Processing a dataset row by row
dataset = [
{"text": "Great product!", "label": "positive"},
{"text": "Terrible service", "label": "negative"},
{"text": "It was okay", "label": "neutral"},
]
# Extract all texts
texts = [row["text"] for row in dataset]
labels = [row["label"] for row in dataset]
# Filter by label
positives = [row for row in dataset if row["label"] == "positive"]
Building a vocabulary from text
corpus = ["the cat sat", "the cat ate", "the dog sat"]
# Unique words across all sentences
vocab = sorted(set(word for sentence in corpus for word in sentence.split()))
# ['ate', 'cat', 'dog', 'sat', 'the']
# Word to index mapping
word2idx = {word: idx for idx, word in enumerate(vocab)}
# {'ate': 0, 'cat': 1, 'dog': 2, 'sat': 3, 'the': 4}
Counting occurrences
from collections import Counter
words = "the cat sat on the mat the cat".split()
counts = Counter(words)
print(counts)
#> Counter({'the': 3, 'cat': 2, 'sat': 1, 'on': 1, 'mat': 1})

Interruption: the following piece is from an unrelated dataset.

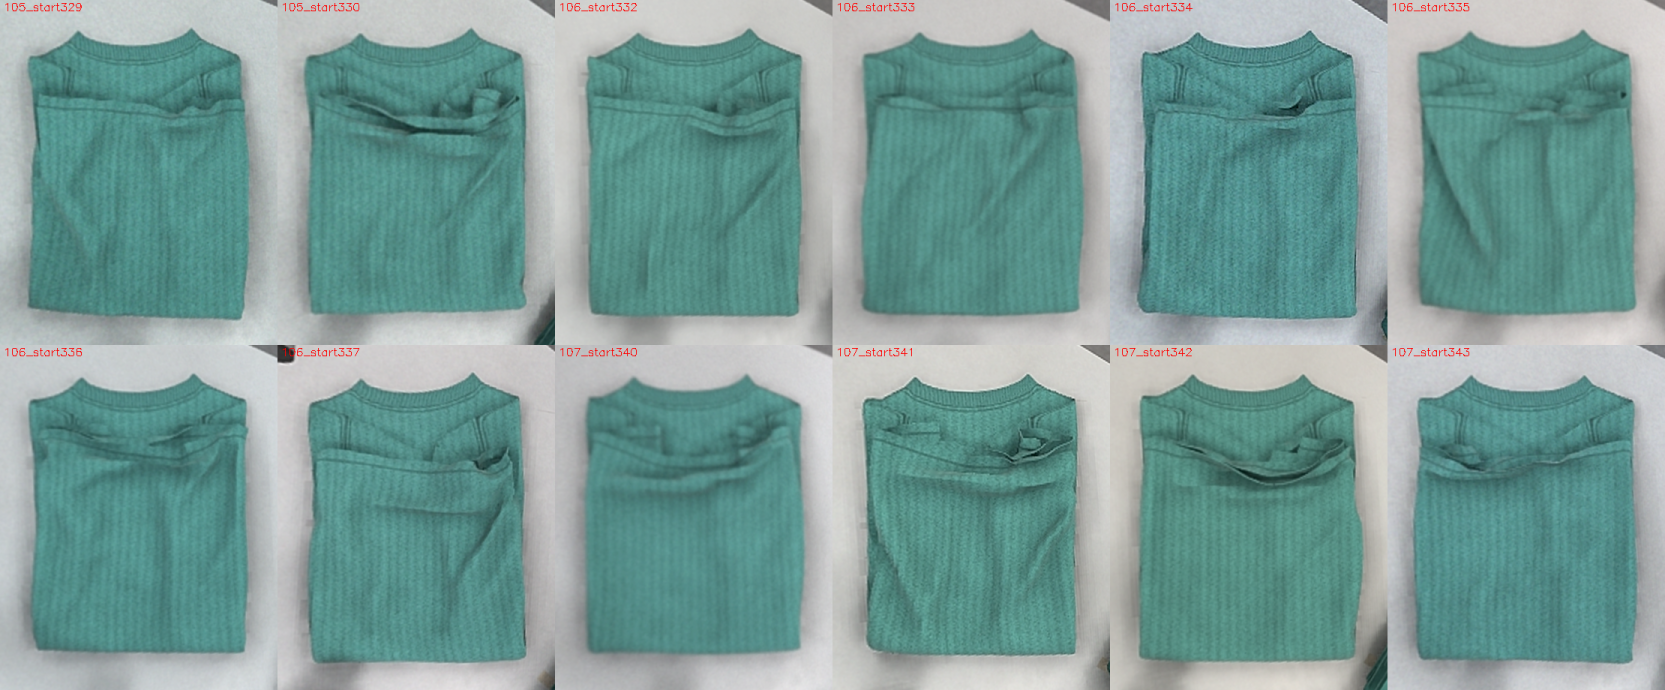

print(counts.most_common(2))
#> [('the', 3), ('cat', 2)]
Batching a list
def batch(items, size):
for i in range(0, len(items), size):
yield items[i : i + size]
data = list(range(10))
for b in batch(data, 3):
print(b)
#> [0, 1, 2]
#> [3, 4, 5]
#> [6, 7, 8]
#> [9]
Generators (using yield) produce items one at a time instead of building
the full list in memory. Critical for large datasets that don't fit in RAM.